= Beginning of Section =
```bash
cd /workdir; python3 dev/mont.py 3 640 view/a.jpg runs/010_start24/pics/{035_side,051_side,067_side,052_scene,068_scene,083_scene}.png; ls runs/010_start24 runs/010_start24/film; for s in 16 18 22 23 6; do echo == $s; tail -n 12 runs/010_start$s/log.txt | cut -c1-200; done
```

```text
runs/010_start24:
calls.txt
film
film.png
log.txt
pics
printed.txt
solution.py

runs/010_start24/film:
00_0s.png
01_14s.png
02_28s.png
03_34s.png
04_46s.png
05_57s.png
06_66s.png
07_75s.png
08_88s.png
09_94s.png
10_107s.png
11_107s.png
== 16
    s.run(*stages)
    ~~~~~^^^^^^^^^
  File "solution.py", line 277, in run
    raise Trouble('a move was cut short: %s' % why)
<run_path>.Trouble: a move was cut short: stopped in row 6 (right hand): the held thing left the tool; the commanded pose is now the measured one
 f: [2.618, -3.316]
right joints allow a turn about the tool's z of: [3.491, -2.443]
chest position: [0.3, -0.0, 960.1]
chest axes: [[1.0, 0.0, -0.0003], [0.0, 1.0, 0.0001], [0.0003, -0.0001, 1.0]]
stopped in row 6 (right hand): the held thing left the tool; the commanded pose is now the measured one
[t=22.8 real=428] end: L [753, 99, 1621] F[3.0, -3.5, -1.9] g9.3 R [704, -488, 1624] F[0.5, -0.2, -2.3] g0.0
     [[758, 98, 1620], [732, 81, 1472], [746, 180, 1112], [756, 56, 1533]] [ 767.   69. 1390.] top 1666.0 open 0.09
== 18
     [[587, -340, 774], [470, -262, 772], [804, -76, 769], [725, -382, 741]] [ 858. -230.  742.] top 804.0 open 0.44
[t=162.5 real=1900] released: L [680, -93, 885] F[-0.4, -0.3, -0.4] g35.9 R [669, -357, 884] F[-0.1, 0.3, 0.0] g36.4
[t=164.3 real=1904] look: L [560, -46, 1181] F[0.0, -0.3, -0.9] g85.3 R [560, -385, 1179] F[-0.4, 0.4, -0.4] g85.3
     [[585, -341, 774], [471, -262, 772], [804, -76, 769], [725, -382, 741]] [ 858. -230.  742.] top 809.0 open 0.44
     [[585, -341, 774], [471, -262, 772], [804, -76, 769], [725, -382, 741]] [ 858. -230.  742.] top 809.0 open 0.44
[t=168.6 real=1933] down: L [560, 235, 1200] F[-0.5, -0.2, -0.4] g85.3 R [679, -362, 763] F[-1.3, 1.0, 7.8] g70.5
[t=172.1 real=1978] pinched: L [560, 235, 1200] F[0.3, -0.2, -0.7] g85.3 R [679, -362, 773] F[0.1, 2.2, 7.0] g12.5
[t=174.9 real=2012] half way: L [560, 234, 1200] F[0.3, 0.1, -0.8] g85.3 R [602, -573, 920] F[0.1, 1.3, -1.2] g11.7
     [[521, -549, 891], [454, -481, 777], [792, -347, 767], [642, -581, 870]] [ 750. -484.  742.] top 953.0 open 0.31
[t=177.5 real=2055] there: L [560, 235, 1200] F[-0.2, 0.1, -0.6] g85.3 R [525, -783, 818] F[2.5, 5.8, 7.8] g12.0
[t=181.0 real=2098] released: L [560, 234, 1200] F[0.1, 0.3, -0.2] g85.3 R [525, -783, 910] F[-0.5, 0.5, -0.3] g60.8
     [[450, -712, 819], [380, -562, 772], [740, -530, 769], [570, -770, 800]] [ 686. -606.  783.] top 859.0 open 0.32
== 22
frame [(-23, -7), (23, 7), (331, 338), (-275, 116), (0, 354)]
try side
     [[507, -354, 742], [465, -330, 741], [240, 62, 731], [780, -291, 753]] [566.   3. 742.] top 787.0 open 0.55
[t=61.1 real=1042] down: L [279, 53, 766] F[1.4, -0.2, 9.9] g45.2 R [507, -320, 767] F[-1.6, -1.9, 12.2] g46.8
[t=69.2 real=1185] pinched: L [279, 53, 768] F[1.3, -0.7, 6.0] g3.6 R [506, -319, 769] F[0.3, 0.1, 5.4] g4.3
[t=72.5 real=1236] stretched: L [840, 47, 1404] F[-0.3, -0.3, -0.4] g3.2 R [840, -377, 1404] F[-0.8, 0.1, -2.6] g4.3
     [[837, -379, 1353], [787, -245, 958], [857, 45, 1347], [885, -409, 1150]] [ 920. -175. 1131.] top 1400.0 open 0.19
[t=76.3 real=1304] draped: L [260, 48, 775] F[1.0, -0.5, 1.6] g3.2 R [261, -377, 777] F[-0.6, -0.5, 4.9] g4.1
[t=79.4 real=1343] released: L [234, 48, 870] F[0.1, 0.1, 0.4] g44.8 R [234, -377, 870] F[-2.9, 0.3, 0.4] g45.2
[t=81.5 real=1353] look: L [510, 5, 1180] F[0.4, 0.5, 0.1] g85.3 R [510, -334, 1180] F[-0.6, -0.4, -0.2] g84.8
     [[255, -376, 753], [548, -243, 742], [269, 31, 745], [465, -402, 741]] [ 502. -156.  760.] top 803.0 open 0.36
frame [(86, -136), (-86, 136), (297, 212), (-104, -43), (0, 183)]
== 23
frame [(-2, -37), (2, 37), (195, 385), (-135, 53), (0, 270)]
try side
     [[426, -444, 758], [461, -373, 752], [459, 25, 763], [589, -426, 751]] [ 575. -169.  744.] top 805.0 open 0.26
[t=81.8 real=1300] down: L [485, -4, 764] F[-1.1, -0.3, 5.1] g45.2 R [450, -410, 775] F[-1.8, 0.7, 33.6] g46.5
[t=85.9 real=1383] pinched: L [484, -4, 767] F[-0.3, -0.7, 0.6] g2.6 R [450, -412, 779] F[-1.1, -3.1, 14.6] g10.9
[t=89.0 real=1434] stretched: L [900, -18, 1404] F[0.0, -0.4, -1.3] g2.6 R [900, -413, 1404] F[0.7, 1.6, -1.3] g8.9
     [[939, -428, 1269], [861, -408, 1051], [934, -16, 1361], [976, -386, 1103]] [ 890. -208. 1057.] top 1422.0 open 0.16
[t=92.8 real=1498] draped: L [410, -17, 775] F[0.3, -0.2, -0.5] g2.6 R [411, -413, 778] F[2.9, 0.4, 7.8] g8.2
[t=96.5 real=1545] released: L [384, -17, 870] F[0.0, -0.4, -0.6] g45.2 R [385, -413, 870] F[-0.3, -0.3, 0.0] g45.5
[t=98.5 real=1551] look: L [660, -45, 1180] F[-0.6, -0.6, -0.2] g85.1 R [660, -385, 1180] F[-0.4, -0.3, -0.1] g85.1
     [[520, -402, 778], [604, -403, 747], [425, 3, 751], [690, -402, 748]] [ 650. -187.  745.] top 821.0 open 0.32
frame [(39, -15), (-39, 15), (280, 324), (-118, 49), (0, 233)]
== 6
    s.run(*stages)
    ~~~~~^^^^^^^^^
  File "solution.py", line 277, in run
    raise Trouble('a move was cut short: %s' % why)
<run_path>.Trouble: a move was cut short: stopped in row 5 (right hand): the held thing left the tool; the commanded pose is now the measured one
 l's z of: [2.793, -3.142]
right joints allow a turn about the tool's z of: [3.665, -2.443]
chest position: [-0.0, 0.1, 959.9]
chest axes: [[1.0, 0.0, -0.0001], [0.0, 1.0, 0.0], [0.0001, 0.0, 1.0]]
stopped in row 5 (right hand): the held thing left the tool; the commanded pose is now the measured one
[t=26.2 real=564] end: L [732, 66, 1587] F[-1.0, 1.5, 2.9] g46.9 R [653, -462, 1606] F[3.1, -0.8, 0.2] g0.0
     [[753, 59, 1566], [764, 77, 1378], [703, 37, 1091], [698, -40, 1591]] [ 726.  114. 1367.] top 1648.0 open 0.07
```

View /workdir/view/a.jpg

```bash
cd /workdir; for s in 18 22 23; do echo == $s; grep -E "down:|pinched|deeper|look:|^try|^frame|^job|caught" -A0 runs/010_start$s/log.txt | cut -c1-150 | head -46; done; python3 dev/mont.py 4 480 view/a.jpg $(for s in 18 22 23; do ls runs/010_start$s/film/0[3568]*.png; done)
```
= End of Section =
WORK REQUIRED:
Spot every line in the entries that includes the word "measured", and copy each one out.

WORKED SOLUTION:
<run_path>.Trouble: a move was cut short: stopped in row 6 (right hand): the held thing left the tool; the commanded pose is now the measured one
stopped in row 6 (right hand): the held thing left the tool; the commanded pose is now the measured one
<run_path>.Trouble: a move was cut short: stopped in row 5 (right hand): the held thing left the tool; the commanded pose is now the measured one
stopped in row 5 (right hand): the held thing left the tool; the commanded pose is now the measured one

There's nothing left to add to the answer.